Transmuting hardships to strengths
Networking with like-minded colleagues and mentors helped Hicks transform her teaching techniques, as did taking in feedback from students on how to best help them learn. Meanwhile, self-care in the form of regular exercise helped her fuel this journey.
Specific things she did to adapt her teaching under the changing circumstances included:
- Reducing the activities and assignments on the syllabus to only what was necessary
- Changing remaining assessments to pass/fail
- Including “one pagers” for assignments or assessments that were annotated documents hyperlinked to additional resources, readings, videos, and examples
- Differentiating the format of assignments and assessments so that students could make more choices about how they shared evidence of their learning
- Immediately moving to asynchronous instruction to allow for flexibility
- Pushing out a survey to ask about access, ensuring students had what they needed to be online
- Scheduling optional Zoom meetings for connections and clarifications
- Personalizing instruction and creating instructor presence through short videos explaining class content, as well as to reach out to students
- Using mobile apps that students were already accustomed with, so that students weren’t learning new processes and content at the same time
- Encouraging students to pick a “Thinking Partner” and complete assignments together
Some gains, some losses: Lessons learned
Hicks learned that there were useful tools beneficial to any teaching mode: face-to-face, online, and hybrid. Being forced to look at options, she found ways to expand her teaching toolbox and model even more strategies to respond to students’ jagged learning profile and to the students these student teachers would eventually encounter.
Key takeaways from expanding the teaching toolbox:
- There is no alternative to extensive and intentional lesson planning and course design.
- Technology needs to be organically embedded in teaching and learning, not merely be an add-on support to the face-to-face classroom experience.

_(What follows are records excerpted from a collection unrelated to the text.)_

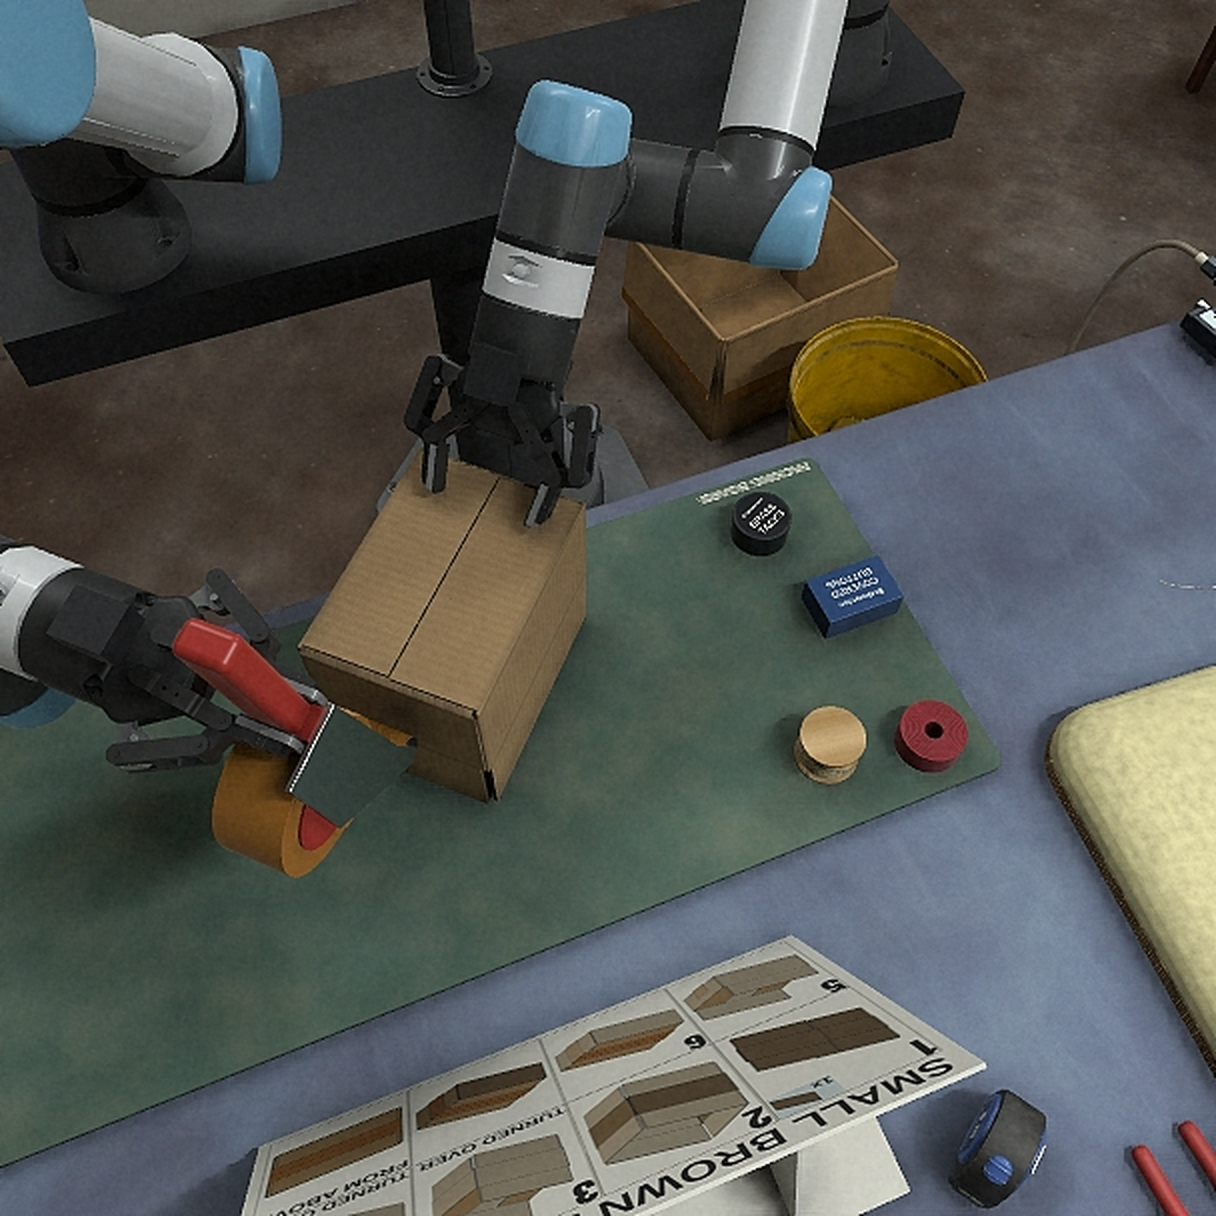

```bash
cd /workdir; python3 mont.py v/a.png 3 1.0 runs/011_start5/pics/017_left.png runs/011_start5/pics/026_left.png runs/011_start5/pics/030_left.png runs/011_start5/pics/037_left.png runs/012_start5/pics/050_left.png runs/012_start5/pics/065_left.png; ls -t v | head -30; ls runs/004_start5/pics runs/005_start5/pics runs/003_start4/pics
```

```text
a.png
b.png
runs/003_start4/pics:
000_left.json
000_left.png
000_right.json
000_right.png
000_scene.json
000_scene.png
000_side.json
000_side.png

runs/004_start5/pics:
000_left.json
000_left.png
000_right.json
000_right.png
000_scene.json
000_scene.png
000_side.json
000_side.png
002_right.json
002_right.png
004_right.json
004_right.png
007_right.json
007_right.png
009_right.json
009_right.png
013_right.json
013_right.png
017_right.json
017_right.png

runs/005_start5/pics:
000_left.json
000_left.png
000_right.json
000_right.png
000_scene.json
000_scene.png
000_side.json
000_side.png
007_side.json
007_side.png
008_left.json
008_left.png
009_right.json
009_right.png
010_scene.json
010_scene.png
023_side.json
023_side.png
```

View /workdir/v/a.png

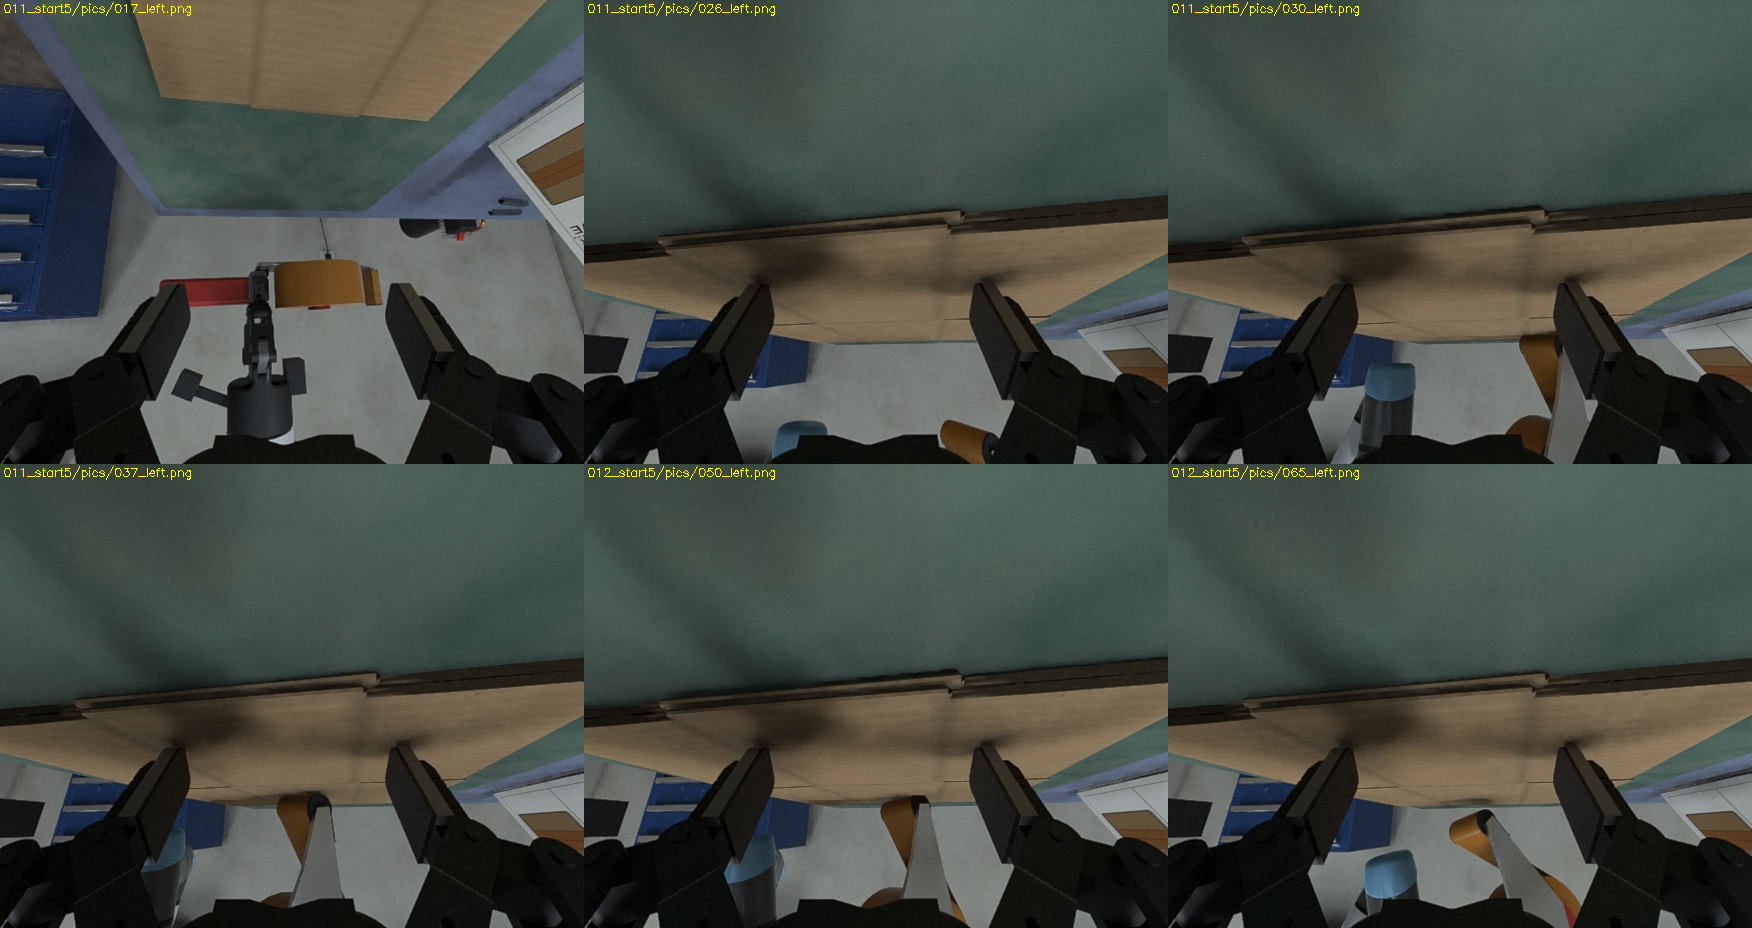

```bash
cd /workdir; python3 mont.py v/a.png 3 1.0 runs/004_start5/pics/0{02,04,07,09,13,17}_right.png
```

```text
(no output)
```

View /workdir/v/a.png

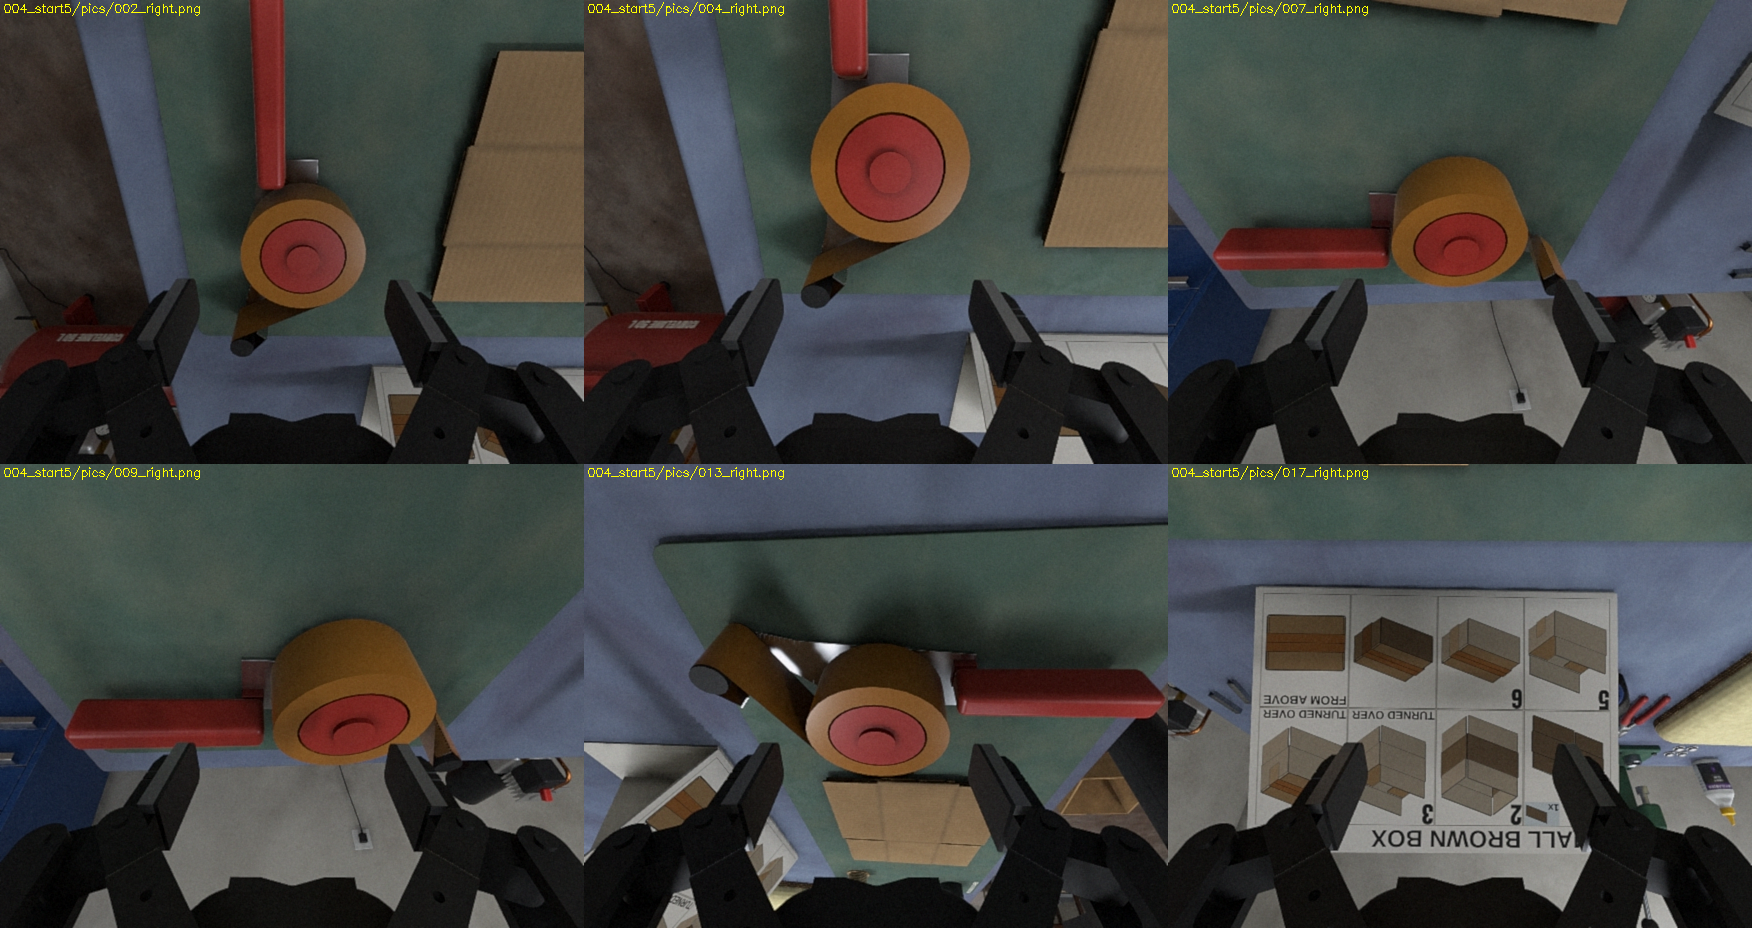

- Maintaining connections with students is key. Use appropriate technology to enhance instructor presence and increase student-student and instructor-student interaction.
- The most important resources are the people and groups who understand pedagogy first, and then technology.
- All face-to-face teaching and learning experiences cannot be transferred into the remote mode. It is alright, as long as learning outcomes are met.
- Be kind and listen to student feedback.
- Have flexible deadlines and assessment methods.
- Necessity is the mother of invention – teaching is about tenacity more than tools.
Closing thoughts
Emergencies may come and go. Some emergencies, like COVID-19, may take away our collegial support, and the informal “hallway meetings” or collaborations that we had previously taken for granted. But we can certainly come out better and stronger as a result of this hardship. We can transform our teaching and our students’ learning, through our purposeful preparedness, patience, kindness, and our willingness to be flexible. Together we will seize the opportunities to improve our pedagogy. Let our students’ needs guide us.
Devshikha Bose, PhD, is an instructional design consultant at the Center for Teaching and Learning, Boise State University.
Serena Hicks, PhD, is a clinical assistant professor at Boise State University. She teaches in the College of Education and serves as Faculty Associate in the Center for Teaching and Learning.